From that success came the idea of giving continuity to the experience and its defining qualities: Caracalla Danza 2025, staged at sunset, offered the audience total immersion in a visual experience of great naturalness. As if those bodies existed outside of time.

“Enhancing monumental heritage,” says Gigi Cristoforetti, director of the Centro Coreografico Nazionale/Aterballetto, “is one of our most important areas of work. The dancing body on a stage is a wonderful aesthetic and choreographic statement, but when working in site-specific contexts the audience discovers different emotions. Unexpected resonances with the spaces emerge, and the closeness to the performers transforms the experience of both the dance and the monumental landscape being traversed.”

The 2026 edition sharpens a dual mission: enhancing the archaeological site in all its layered significance through the site-specific performance, and recreating the magical atmosphere of the evening shows, in which the archaeological landscape and the images of the dancers are reflected together in the water mirror, sealed by the colours of a Roman sunset. This year, new artistic partners join the project: the Teatro dell’Opera di Roma with its Dance School, and the Fondazione Ravenna Manifestazioni.

Caracalla Danza 2026 / schedule

SITE-SPECIFIC

Découverte: Caracalla, from Friday 26 to Sunday 28 June

A new site-specific creation, produced exclusively for the Baths of Caracalla and choreographed by Diego Tortelli, drawing on CCN’s well-established experience in creating performative journeys through museum and heritage spaces, such as the MicroDanze series (here a short video from the 2022 edition at Castel Sant’Angelo).

Découverte: Caracalla is a performance of undeniable artistic value and high emotional engagement, with dancers and a cellist guiding groups of visitors/spectators through the spaces of the Baths, from the water mirror to the underground mithraeum.
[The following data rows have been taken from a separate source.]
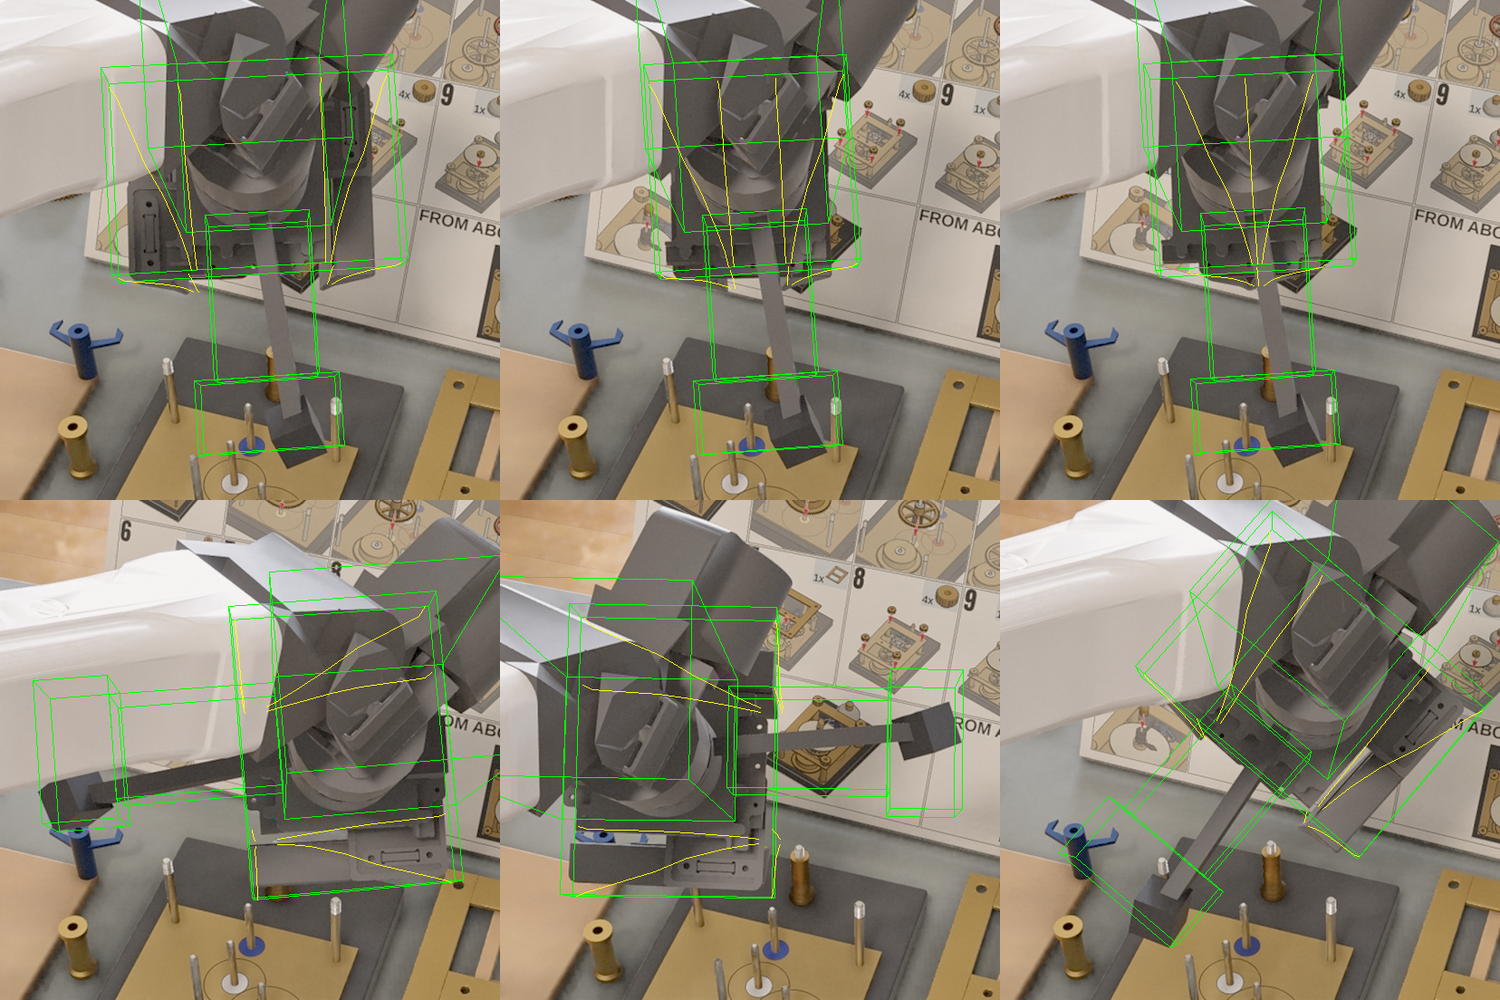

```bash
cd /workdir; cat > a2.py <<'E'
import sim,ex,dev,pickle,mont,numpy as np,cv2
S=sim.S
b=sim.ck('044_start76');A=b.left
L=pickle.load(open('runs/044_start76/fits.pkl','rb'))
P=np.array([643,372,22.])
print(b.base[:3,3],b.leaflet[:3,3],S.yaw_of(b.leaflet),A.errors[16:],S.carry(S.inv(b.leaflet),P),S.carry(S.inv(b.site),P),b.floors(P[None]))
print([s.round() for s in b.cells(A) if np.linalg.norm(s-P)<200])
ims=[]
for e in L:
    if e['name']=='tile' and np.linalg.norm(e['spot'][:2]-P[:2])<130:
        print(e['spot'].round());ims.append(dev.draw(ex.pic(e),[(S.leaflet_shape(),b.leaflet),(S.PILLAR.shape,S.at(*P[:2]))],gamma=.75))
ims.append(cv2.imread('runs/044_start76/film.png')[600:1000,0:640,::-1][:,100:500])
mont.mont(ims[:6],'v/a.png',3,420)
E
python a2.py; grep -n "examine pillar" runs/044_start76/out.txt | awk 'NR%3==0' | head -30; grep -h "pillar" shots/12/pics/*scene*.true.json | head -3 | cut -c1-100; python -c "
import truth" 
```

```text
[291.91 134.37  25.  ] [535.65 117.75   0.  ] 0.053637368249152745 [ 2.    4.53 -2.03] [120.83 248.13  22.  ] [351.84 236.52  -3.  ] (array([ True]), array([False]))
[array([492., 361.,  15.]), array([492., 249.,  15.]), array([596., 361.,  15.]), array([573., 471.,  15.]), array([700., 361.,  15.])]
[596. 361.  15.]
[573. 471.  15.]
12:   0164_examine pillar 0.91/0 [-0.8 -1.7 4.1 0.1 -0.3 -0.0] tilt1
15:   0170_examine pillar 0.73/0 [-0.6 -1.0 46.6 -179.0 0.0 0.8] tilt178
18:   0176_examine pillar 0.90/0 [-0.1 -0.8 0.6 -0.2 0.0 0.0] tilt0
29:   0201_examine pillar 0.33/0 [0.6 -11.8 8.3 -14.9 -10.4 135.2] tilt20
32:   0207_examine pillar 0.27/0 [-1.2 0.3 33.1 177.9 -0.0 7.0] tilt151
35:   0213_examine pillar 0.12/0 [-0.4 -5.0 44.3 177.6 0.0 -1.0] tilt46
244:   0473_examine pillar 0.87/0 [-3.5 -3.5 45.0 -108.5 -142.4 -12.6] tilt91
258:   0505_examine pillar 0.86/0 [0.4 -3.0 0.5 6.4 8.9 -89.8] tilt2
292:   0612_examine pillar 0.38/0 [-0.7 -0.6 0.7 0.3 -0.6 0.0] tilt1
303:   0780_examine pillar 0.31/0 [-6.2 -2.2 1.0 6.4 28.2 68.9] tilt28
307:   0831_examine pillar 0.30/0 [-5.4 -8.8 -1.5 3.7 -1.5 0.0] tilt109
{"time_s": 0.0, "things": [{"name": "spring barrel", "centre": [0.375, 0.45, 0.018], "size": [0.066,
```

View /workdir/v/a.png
A kind of guided tour of the Baths of Caracalla, among interrupted architectures and missing volumes — and it is precisely this absence that becomes the material. The choreography is built from here: it does not fill the space, it listens to it; it does not impose a form, it lets itself be traversed by what persists; it is not a reconstruction, but an act of presence.

Yet at the heart of everything, there was water. Water that continues to shape the perception of space. It flowed, enveloped, reflected, amplified sounds and bodies. It was living, unstable matter, impossible to hold. In this work, water is not represented but evoked: in the flows of movement, in transitions, in the quality of time. It is a presence, a force that has left traces without leaving form. Originally, the bathing journey was a precise ritual, almost a score for the body. Viewed through contemporary eyes, it reveals a surprisingly choreographic structure: a continuous passage between activation, expansion, intensity, release, shock and equilibrium.

In Découverte: Caracalla this sequence is embodied. It moves through bodies and spaces as an internal principle, as a memory that acts without needing to be declared. The performers inhabit the space as intermittent presences, never entirely stable. They do not construct images, but activate relationships: between body and ruin, between warmth and stone, between memory and present.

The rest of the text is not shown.